Elizabeth Delacruz can’t crawl or toddle around like most youngsters nearing their second birthday.
A rare metabolic disorder that decimated her mobility has also led to cortical blindness – her brain is unable to process images received from an otherwise healthy set of brown eyes. And multiple times a day Elizabeth suffers seizures that continually reduce her brain function.
But a few months ago I heard her say, ‘Mama,’ and I started to cry, said Carmen Mejia, a subtle quaver in her voice as she recalled the joy of hearing her daughter.
That’s the first time she said something.
Ms. Mejia realizes it may also be the last, unless doctors can find a way to detect and prevent the epileptic seizures stemming from a terminal disease called pyruvate dehydrogenase deficiency (PDHD) – which occurs when mitochondria don’t provide enough energy for the cells.
A UT Southwestern study gives parents like Ms. Mejia renewed hope for their children: By monitoring the brain activity of a specific cell type responsible for seizures, scientists can predict convulsions at least four minutes in advance in both humans and mice. The research further shows that an edible acid called acetate may effectively prevent seizures if they are detected with enough notice.
Although the prediction strategy cannot yet be used clinically – a mobile technology for measuring brain activity would have to be developed – it signifies a potential breakthrough in a field that had only been able to forecast seizures a few seconds ahead.
Many of the families I meet with are not just bothered by the seizures.

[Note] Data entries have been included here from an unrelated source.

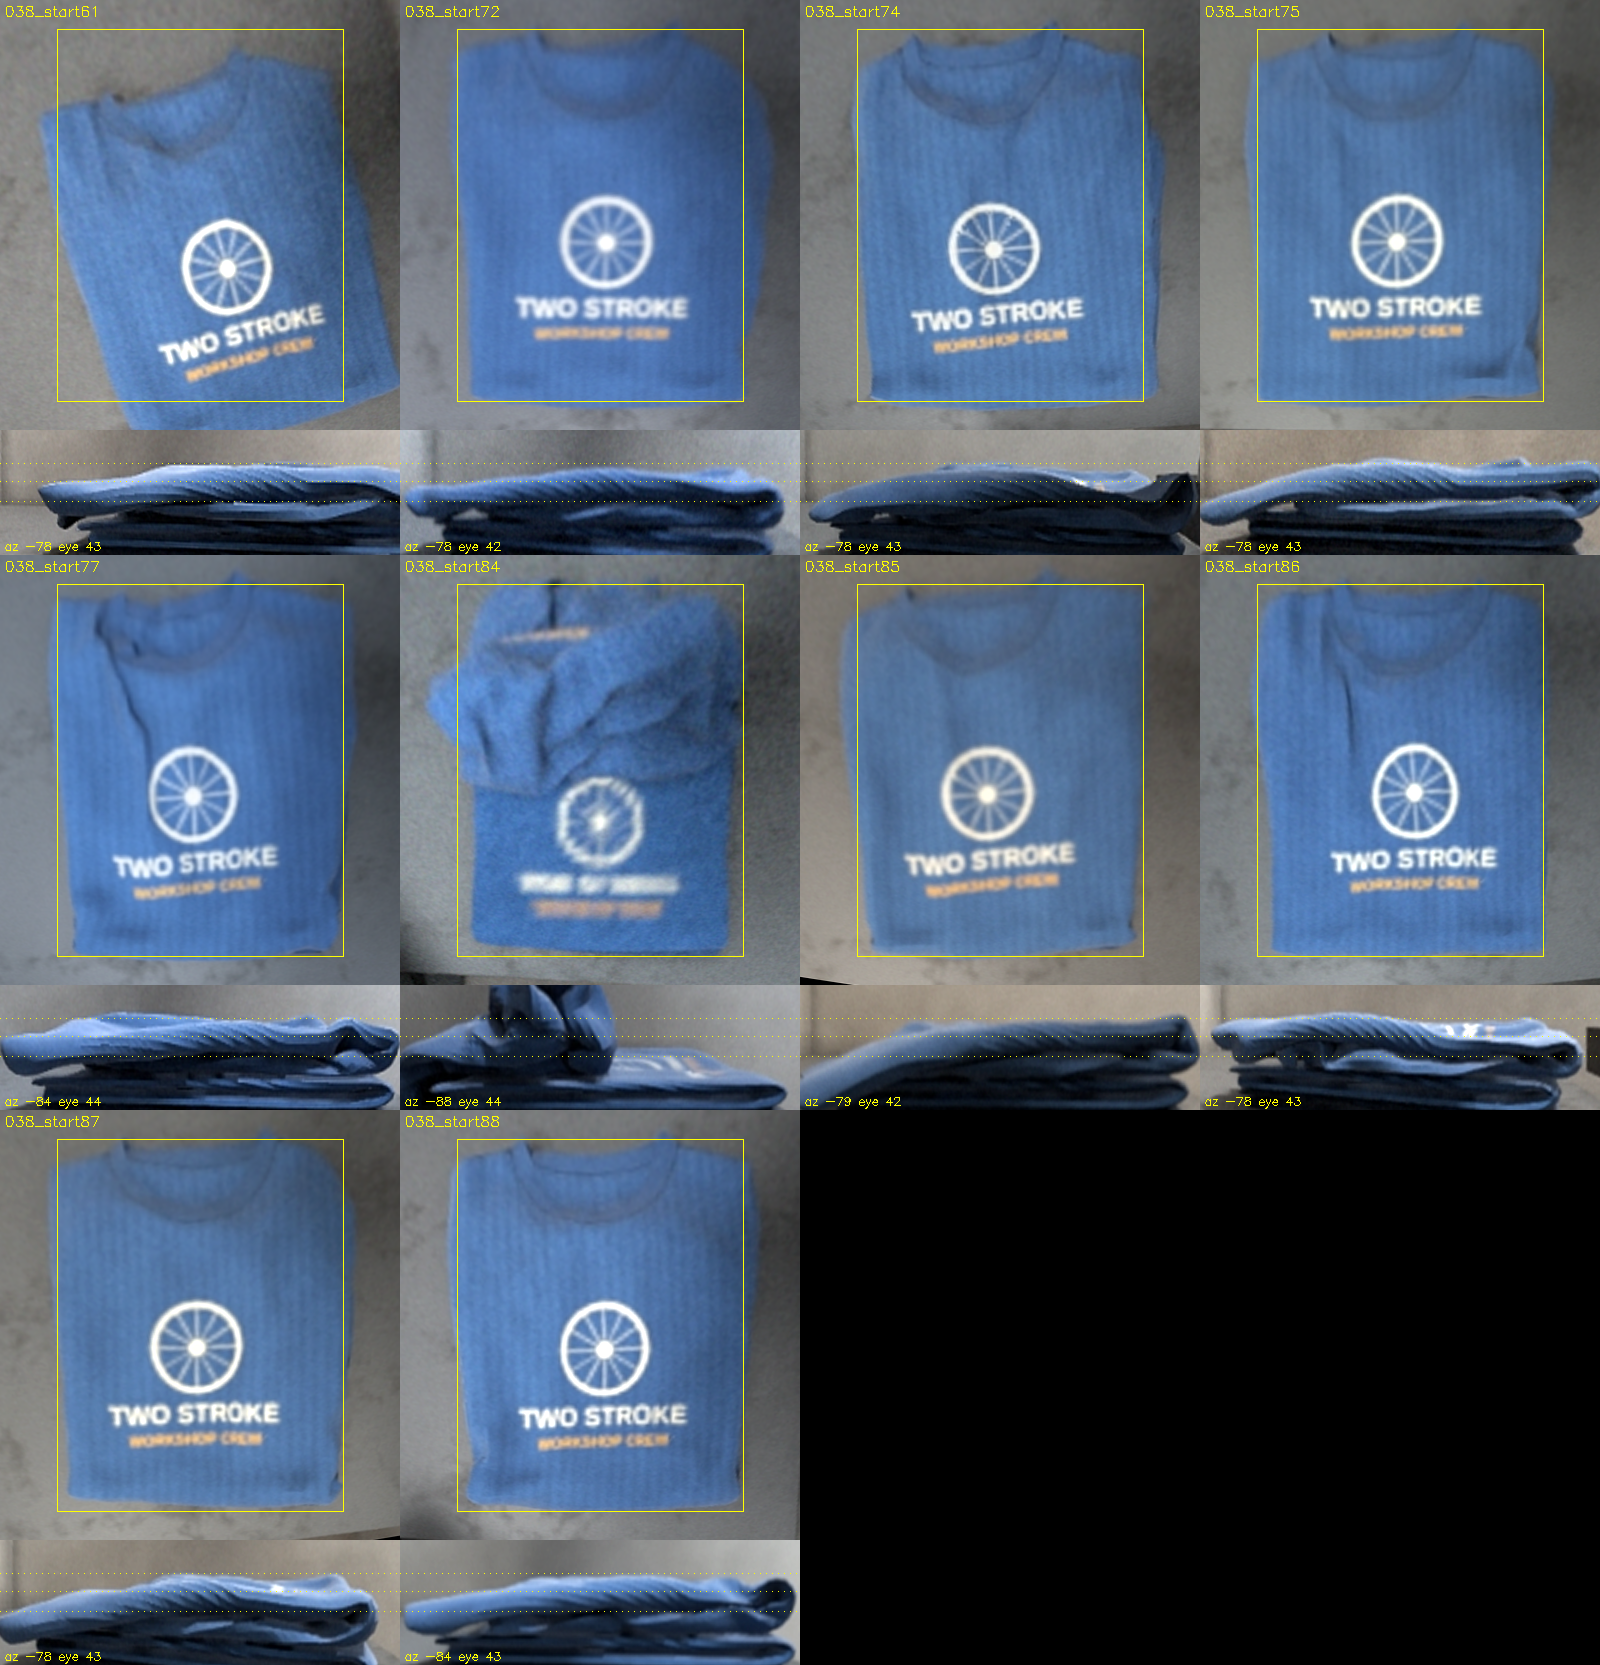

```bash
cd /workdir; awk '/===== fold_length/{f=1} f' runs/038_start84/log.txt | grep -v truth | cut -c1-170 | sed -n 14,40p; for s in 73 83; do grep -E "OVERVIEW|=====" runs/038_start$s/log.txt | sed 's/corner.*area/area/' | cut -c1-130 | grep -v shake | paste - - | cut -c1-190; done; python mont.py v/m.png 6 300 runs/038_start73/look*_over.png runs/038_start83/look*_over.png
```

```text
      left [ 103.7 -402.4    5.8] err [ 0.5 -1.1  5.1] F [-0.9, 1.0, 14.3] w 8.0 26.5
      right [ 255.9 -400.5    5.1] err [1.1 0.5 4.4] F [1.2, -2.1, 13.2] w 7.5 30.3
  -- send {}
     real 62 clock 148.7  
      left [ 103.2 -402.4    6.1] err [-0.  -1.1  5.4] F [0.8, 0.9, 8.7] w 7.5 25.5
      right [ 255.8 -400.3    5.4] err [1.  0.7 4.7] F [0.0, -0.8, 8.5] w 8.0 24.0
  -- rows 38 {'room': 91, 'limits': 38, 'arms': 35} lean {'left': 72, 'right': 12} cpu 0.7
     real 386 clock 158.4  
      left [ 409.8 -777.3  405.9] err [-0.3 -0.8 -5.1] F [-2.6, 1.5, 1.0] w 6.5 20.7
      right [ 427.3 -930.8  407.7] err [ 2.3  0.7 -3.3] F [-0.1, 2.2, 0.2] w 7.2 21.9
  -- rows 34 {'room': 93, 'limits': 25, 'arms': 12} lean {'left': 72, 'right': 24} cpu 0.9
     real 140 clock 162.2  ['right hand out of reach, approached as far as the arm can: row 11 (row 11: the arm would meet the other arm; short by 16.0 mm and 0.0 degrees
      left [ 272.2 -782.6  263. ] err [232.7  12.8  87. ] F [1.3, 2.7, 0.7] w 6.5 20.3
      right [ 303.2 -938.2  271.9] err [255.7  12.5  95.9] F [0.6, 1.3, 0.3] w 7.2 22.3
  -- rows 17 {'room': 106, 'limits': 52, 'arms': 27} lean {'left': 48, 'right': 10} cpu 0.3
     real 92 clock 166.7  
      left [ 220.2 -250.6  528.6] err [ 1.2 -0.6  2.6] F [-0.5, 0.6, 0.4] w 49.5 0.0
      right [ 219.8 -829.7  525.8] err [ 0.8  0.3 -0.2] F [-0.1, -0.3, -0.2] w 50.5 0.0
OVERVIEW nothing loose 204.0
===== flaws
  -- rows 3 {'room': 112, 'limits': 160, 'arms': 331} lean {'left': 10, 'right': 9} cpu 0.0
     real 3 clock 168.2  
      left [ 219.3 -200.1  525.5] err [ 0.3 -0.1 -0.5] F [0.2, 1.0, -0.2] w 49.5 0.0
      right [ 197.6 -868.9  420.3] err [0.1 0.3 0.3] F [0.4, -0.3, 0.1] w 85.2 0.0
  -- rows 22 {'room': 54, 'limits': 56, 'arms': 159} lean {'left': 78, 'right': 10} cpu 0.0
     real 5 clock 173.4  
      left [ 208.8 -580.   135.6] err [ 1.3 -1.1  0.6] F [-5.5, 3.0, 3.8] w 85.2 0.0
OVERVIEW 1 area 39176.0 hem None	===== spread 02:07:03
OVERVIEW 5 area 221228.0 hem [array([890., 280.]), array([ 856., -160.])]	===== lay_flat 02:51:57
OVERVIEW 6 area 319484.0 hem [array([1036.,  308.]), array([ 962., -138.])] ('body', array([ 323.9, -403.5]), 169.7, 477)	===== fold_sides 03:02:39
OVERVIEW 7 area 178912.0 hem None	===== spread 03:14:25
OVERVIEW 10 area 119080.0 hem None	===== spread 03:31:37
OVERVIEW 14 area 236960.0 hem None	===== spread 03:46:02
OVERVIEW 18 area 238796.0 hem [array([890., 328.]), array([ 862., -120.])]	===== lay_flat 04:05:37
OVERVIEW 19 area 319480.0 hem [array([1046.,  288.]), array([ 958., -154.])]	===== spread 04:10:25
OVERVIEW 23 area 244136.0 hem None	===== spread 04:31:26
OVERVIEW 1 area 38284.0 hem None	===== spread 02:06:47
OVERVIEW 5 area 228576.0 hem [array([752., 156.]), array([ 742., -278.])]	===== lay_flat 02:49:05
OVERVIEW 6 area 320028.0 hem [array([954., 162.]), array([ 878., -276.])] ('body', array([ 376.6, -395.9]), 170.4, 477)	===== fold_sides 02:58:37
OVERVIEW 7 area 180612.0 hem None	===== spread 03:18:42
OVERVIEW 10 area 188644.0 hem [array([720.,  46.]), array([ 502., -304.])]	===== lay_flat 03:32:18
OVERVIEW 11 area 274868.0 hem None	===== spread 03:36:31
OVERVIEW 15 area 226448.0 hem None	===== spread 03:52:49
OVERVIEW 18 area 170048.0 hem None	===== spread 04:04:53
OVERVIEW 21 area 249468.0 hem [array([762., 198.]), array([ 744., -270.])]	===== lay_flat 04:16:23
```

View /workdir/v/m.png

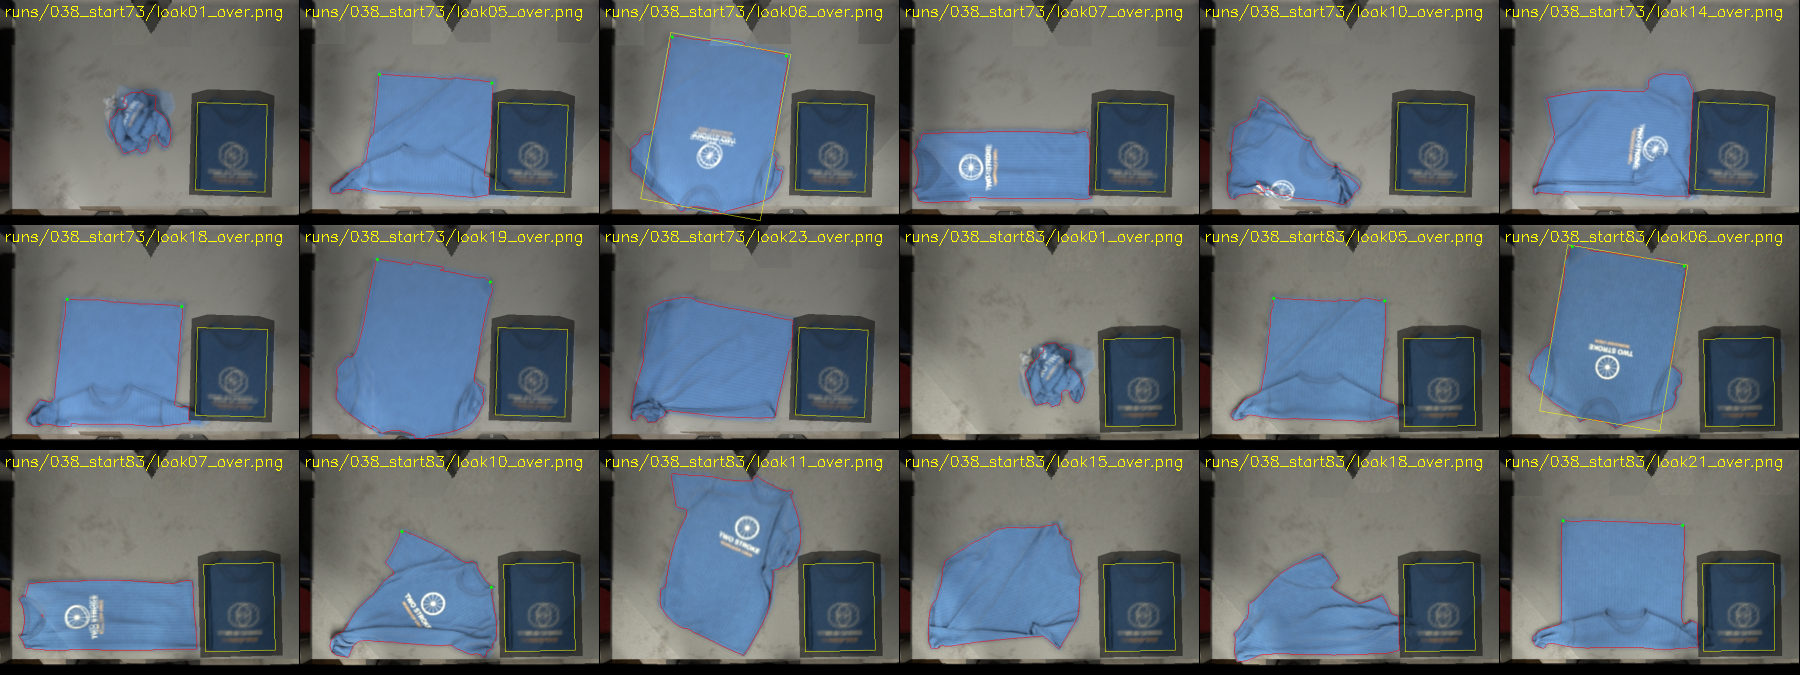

The problem is the unpredictability, the not knowing when and where a seizure might occur, said Dr. Juan Pascual, a pediatric neurologist with UT Southwestern’s Peter O’Donnell Jr. Brain Institute who led the study published recently in Science Translational Medicine.
We’ve found a new approach that may one day solve this issue and hopefully help other scientists track down the root of seizures for many kinds of epilepsy.
The critical difference between the study and previous efforts was debunking the long-held belief among researchers that most cells in epilepsy patients have malfunctioning mitochondria.
In fact, Dr. Pascual’s team spent a decade developing a PDHD mouse model that enabled them to first discover the key metabolic defect in the brain and then determine only a single neuron type was responsible for seizures as the result of the metabolic defect. They honed in on these neurons’ electrical activity with an electroencephalogram (EEG) to detect which brainwave readings signaled an upcoming seizure.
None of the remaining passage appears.